After reading your novel, I read several articles about touch deprivation, because Sonja’s only way to have a human connection that includes touch is to get a massage. That is such a striking way to encapsulate what modern loneliness is all about: that you can’t even get anyone else to touch you apart from by paying for it.

This is also a very urban thing; you’re supposed to use the relationships you have for something. You’re not just in a relationship because you like somebody, you’re in a relationship because you need something from the other person. Another aspect of the urban relationship is that you know you can be ditched. You can be fired from any kind of relationship that you’re in, and then drift on to the next one. Which makes it very frail all the time; you always have to deliver something for the relationship. In comparison, if you look at the relationships people have in traditionalist societies, I mean in villages or small communities, they don’t necessarily have to deliver anything because people are stuck with each other anyway in that environment, and that makes it less lonely. You’re less on trial every day.
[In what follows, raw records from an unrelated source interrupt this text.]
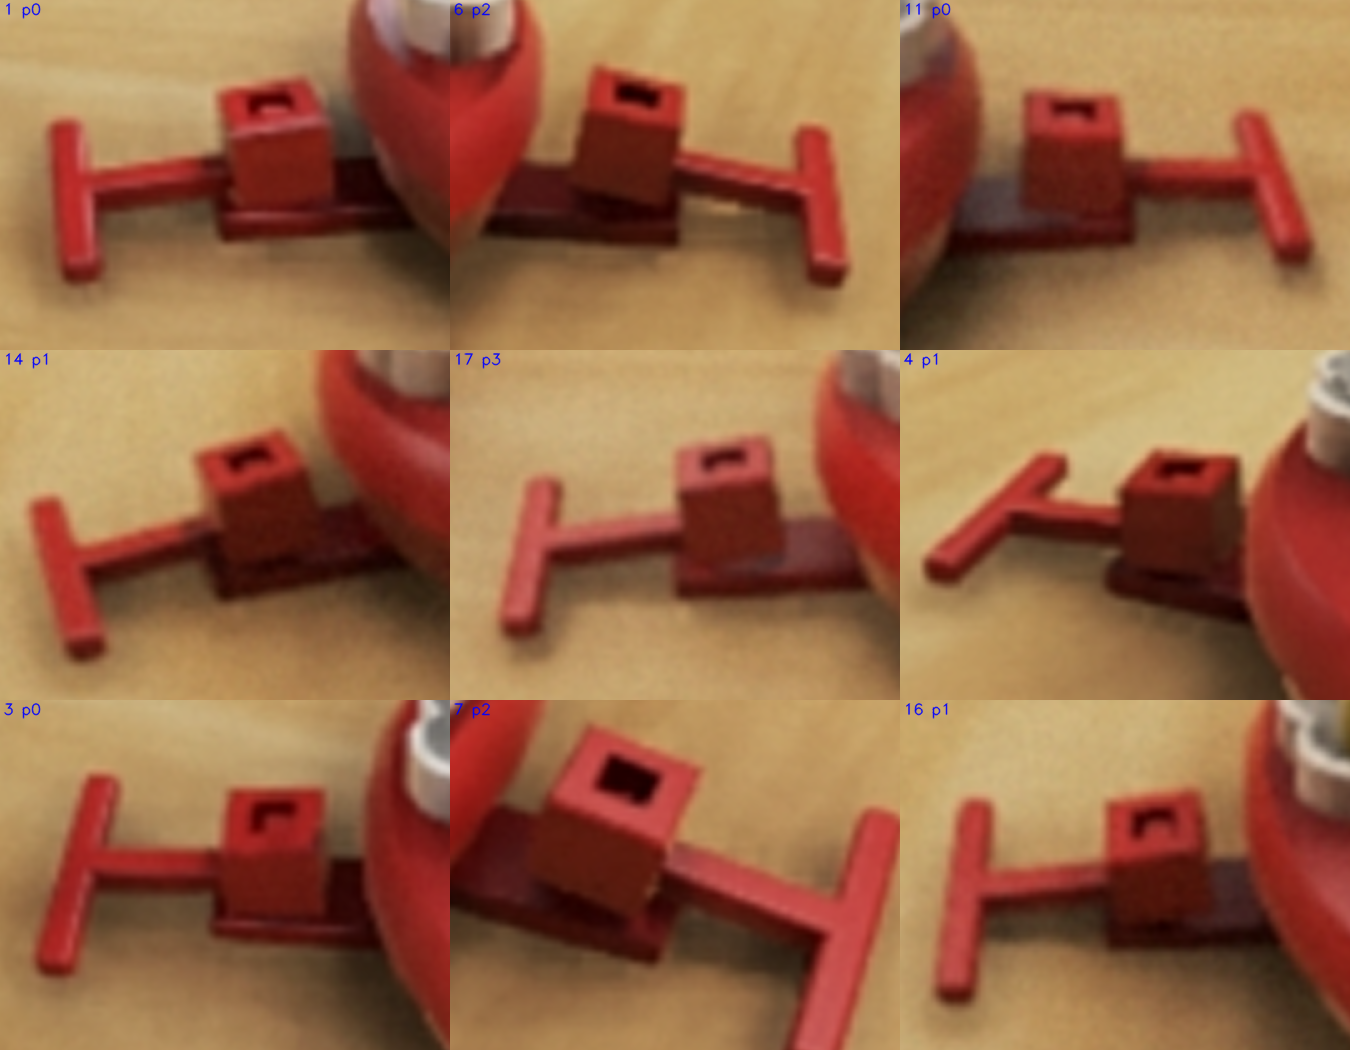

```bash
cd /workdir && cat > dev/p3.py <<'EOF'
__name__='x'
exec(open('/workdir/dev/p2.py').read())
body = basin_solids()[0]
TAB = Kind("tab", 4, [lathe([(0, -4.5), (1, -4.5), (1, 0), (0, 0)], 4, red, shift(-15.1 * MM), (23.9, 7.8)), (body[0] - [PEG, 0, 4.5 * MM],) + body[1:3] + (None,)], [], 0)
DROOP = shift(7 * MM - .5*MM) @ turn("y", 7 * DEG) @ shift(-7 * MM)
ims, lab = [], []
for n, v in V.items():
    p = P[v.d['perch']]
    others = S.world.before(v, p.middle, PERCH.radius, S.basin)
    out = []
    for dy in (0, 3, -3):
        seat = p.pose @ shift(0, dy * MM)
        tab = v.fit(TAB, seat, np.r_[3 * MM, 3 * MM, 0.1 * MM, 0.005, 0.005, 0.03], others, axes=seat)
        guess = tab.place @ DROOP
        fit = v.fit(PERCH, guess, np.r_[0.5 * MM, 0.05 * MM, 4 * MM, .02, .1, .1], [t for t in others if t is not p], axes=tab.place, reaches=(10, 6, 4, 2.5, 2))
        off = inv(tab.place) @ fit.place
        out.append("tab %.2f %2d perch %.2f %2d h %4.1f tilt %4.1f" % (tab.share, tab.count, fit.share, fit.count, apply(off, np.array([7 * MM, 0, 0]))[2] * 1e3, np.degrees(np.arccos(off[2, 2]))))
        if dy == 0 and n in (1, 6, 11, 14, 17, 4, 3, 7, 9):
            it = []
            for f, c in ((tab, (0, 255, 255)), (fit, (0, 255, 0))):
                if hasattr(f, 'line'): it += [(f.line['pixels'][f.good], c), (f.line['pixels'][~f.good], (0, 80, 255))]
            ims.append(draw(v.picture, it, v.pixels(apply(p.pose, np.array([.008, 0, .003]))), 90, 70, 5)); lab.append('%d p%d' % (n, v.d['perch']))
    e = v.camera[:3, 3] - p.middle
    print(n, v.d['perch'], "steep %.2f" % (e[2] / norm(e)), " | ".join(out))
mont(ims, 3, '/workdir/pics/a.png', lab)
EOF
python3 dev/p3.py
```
It sounds like the urban relationship is like a marketplace.

It is. It is cost benefit: what can I get from this? And if you don’t get what you want from this relationship, you can just choose another relationship. You can cast out that friendship. I remember having a conversation with a woman in Copenhagen once where I actually complained about that side of urban life, that relationships weren’t that deep and they would often end at a certain point. She said, that’s the beauty of it because nothing’s fixed. If you don’t like to be caught up in something and rooted down, that is the place you’re supposed to live.

But you left Copenhagen!

I did. I lived there for several years, but then I had this international breakthrough and spent a lot of time abroad. And I thought, I’m going to get the hell out of here. When I lived in Copenhagen, I missed the landscape so incredibly; I missed being somewhere open, so I took myself out of there.

I was very amused to read that Sonja, your protagonist, is a translator, and your book is, in a sense, a send-up of the literary establishment. Does it mirror experiences that you’ve had?

Definitely. Some publishers are so commercial that they treat books like bricks. Others are very thorough, very good. I’ve been very lucky, but if you go to very big commercial houses, they treat some books as if they were… milk.